Columnist: Robert Price
Tuesday March 05, 2002, 11:05:02 PM

Norm Hoffman would have been pleased. Twice.

The late Bakersfield College professor and local fitness icon is on tonight's Bakersfield City Council agenda -- once specifically in name and once solely in spirit.

The council is expected to formally proclaim March 16 Norm Hoffman Day -- and at some point will probably also applaud the pending dedication of a memorial to the world-class cyclist, who was hit by a car and killed while on a training ride almost a year ago.

Hoffman would surely have been just as happy about the evening's non-Norm cycling item.

Kyle Carter Homes Inc. will formally drop its opposition to the Paladino-Miramonte leg of the northeast Bakersfield bike trail, clearing the first major impediment to a safe, Hart-Park-to-Kern-River Canyon bicycle route.

The point man for Kyle Carter Homes, which had previously sought to have the bike path moved out of a proposed Carter development, says the company will no longer appeal a Planning Commission decision from January, which had called for the path to be laid out as originally approved.

Kyle Carter himself plans to attend tonight's council meeting, but he now sees the meeting merely as "a forum for clarification," according to Tim Carter, who's coordinating development of the 295-acre Tuscany development on Bakersfield's northeastern frontier.

Chalk it up to a clearer mutual understanding among the people representing construction, government and recreation, said Tim Carter, cousin of the company's chief executive.

"Hopefully we have all learned a lesson that better communication can resolve issues," he says.

Kyle Carter Homes is the first developer to take the big leap and move into the largely undeveloped area east of Morning Drive since the city started work on a new pumping station, expected to be running by September.

Planners figure the new northeast will one day have an additional 60,000 people.

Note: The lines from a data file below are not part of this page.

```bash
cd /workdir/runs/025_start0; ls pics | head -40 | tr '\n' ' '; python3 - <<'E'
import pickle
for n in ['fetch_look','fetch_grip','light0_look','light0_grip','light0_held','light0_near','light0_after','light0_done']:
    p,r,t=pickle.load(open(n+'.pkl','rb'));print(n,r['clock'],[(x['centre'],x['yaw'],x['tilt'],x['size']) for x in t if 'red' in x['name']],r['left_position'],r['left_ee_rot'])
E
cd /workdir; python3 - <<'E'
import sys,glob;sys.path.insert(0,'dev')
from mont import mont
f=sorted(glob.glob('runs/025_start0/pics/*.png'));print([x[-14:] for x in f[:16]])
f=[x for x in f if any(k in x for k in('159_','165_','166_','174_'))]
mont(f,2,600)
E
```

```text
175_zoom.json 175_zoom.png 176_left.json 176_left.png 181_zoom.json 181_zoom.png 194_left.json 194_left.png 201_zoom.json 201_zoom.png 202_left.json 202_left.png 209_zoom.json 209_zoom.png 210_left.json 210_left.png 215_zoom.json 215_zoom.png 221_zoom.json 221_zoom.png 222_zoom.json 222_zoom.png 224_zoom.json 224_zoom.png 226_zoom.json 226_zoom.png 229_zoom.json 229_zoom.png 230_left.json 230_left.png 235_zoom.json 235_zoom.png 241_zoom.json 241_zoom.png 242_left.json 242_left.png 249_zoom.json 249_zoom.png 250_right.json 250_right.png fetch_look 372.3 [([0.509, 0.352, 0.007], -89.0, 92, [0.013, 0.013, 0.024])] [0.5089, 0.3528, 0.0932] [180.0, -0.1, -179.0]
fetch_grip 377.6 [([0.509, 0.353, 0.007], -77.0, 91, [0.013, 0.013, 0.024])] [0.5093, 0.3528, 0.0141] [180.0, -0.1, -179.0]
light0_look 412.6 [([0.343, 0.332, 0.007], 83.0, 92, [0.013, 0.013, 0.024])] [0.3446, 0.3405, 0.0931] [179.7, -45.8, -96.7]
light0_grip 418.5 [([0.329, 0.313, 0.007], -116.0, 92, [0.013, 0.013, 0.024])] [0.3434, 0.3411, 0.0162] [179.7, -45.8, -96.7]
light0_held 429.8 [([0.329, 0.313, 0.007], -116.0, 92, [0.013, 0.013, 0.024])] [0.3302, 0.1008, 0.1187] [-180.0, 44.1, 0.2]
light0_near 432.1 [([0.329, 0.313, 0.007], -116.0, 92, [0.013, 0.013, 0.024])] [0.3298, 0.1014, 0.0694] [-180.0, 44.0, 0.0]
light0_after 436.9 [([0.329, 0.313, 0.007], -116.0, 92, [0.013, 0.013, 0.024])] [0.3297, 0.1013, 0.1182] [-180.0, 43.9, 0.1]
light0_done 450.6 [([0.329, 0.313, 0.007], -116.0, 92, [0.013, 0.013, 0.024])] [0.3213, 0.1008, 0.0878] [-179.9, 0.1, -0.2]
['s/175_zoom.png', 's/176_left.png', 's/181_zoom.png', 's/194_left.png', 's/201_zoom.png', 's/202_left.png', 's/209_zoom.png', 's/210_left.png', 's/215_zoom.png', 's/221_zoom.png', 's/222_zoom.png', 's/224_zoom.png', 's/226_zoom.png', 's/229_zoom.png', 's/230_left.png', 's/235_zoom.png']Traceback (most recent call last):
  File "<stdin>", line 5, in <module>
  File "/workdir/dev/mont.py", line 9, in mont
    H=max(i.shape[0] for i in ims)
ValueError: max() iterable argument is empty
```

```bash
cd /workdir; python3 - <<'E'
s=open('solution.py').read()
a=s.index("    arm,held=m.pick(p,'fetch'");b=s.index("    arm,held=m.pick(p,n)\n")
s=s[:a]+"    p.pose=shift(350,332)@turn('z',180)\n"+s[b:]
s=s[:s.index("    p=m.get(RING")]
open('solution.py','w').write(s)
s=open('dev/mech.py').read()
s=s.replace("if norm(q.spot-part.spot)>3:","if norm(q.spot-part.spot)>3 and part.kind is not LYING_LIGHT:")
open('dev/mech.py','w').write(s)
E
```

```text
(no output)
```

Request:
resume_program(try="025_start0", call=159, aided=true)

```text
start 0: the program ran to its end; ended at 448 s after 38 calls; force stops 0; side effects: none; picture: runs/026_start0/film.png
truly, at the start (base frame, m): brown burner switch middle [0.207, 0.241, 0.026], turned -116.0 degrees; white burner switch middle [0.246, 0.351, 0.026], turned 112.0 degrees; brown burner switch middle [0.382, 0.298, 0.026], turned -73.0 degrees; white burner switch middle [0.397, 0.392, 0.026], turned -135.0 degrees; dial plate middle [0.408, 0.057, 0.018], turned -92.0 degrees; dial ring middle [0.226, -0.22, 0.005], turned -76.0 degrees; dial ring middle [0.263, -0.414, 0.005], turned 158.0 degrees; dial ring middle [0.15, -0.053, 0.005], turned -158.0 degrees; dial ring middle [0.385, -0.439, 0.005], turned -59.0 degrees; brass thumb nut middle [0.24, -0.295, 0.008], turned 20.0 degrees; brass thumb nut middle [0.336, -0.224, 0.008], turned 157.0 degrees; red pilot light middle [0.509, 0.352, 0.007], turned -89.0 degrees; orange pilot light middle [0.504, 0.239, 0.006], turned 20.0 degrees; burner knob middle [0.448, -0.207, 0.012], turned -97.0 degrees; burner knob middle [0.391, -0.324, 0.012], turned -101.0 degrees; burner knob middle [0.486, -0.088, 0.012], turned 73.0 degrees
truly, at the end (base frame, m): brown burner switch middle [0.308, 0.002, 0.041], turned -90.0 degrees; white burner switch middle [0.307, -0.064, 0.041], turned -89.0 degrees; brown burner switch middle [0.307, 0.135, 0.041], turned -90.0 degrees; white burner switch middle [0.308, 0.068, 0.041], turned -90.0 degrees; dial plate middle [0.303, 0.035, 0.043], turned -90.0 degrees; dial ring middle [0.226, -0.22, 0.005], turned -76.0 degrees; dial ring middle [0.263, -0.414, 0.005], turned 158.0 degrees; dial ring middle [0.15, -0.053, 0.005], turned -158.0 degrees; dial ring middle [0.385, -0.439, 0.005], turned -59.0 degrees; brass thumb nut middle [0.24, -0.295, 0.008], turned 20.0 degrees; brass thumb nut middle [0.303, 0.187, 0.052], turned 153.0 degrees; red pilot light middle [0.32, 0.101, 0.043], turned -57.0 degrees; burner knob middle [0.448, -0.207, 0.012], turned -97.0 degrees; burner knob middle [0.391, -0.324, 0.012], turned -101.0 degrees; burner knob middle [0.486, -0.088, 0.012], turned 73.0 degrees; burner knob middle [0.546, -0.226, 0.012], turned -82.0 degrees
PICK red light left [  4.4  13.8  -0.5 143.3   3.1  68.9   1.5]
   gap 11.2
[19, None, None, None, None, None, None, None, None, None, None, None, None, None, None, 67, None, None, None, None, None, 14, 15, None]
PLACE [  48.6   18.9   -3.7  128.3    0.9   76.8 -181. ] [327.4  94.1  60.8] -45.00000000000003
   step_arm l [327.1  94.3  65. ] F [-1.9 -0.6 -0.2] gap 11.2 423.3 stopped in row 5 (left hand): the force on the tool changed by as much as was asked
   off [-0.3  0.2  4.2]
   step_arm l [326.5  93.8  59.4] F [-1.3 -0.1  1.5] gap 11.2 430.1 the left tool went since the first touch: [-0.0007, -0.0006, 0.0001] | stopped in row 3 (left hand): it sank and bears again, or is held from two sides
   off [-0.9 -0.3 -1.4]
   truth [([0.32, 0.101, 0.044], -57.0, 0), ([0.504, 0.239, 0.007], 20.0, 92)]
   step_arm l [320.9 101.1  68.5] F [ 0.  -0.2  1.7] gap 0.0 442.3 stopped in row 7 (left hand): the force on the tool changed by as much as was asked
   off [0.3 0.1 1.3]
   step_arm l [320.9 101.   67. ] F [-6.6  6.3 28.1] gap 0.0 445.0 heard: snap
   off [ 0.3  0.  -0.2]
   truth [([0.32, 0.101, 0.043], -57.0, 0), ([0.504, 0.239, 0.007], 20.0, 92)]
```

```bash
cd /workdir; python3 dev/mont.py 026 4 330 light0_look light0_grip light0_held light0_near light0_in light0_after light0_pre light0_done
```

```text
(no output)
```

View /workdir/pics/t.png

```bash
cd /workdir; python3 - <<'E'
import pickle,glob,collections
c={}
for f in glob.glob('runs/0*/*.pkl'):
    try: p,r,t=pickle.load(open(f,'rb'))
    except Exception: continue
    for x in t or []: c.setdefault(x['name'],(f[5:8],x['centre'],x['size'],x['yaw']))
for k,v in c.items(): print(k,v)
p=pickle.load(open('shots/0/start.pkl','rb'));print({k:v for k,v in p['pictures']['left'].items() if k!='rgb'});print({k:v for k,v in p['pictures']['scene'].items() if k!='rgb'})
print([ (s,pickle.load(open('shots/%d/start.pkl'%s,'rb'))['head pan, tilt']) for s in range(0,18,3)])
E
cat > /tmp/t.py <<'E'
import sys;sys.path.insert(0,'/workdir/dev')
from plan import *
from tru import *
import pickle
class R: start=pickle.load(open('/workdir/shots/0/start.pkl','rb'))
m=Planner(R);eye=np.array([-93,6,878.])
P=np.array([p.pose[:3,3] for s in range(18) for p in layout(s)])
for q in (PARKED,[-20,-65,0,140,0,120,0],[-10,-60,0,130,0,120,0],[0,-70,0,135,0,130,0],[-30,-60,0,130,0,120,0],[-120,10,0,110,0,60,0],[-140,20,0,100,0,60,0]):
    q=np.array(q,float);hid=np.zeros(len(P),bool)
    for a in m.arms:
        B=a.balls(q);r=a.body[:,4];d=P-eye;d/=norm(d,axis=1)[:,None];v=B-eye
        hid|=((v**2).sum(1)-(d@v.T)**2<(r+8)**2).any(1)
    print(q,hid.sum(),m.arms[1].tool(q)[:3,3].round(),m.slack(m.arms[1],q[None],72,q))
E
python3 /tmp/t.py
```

The city-county Master Bikeways Plan, which calls for bicycle paths and lanes all the way to the mouth of the canyon, is a key recreational element in the overall vision for that growth.

Kyle Carter Homes, one of the city's biggest and best-respected residential operations, plans a 331-home, gated community near the northeast corner of Highway 178 and Alfred Harrell Highway. The development, dubbed Tuscany, was approved in February 2001 with one major change from the city's original plan for the area: At Carter's request, Paladino Drive would dead-end at Alfred Harrell, rather than crossing into the development, and the bike trail would be rerouted through the subdivision's local streets.

But in September, the company asked that the bike trail be deleted entirely. On. Jan. 17, by a unanimous vote, the Bakersfield Planning Commission rejected that request, citing concerns about rider safety.

Kyle Carter, whose associates have discussed at least three different bike-route options with city officials and local cyclists, initially said he would appeal to the City Council, but last week decided just to find a way to make the approved plan work.

That's good news for everybody.

It's good for the city's planning department, spared from squaring off again against a developer it regards as creative and forward-thinking. It's good for cyclists, both the hard-core guys and the short-distance recreational riders who will one day live in that area, because they won't be subjected to the dangers of close proximity to highway traffic. And it's good for Carter Homes, which comes off looking like a recreation benefactor.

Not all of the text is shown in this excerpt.